Apple does really not invent that much. They have a few software patents og user experience patents. But they are not a hardware company. They design a phone, and call the screen Retina screen for example... but it is a regular LCD ISP screen with a high resolution that they buy from Lg in Korea. That is the case with most of their stuff. Lets use the phone as an example again. The CPU is an ARM processor made by Samsung, that Apple only have made a few minor changes to (and that is not the core of the CPU). The memory is made by Samsung too btw. And all the parts are asembled in China by Foxconn.
If you look at IBM for example.. they do research in CPU design and production. They design technology from the ground up. Look at harddrives . . . they invented better heads, they did research on bearings related to drives, they invented "pixie dust" and so on.

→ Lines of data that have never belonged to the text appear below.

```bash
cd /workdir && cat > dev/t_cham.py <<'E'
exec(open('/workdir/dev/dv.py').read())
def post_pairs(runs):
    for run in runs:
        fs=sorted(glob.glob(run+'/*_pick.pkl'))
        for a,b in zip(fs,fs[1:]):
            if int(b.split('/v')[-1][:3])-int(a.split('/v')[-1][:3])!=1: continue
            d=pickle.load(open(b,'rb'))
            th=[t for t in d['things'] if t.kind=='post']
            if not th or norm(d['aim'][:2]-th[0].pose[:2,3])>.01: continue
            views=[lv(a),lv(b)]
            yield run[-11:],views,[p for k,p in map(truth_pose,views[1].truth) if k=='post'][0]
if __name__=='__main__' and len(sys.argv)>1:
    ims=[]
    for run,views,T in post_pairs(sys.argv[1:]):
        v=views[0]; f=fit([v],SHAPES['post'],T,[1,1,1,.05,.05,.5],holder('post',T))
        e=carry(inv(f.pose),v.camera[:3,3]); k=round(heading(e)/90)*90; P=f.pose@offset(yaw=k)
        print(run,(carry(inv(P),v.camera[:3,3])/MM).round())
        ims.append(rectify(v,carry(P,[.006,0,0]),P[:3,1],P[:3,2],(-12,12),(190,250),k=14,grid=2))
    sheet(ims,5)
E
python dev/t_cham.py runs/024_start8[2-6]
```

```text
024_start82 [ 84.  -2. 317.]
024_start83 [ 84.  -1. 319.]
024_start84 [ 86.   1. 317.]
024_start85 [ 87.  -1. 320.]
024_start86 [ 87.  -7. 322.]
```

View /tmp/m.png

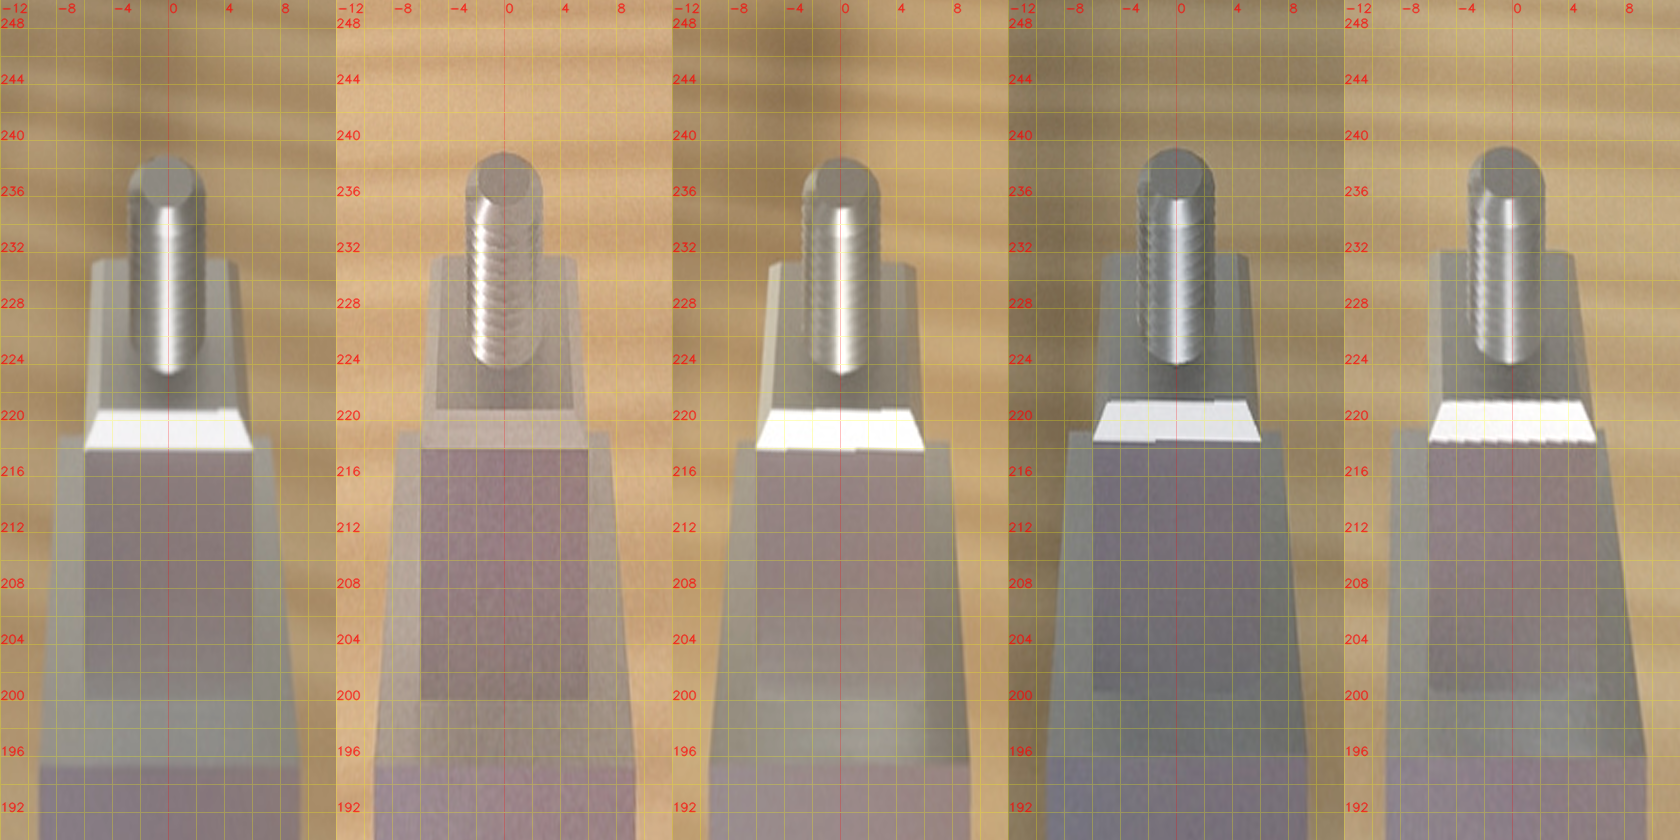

Even though they sold the drive division, they still make parts for drives.

If all companies stopped to research by themselves, and just let other assemple theirs stuff - there will be no new cutting edge stuff. Just old technology in fancy design. And yeah... you can get a patent on design - but what we need is patents on core technology.

Look to Germany and Fraunhofer for example (http://www.fraunhofer.de/en/about-fraunhofer/) .
Here in the US we have a lot of technology. We should focus more on the fabrication too. Not just invent tech, and let others make the products.
Manufacturing gives a lot of jobs that we need.
 
When you patent true innovation, is when the patent systems works very good: protecting innovation from tech thieves. I'd give IBM the benefit of doubt, but I also know they might patent "troll stuff" just because they can and it will gives them profit someday.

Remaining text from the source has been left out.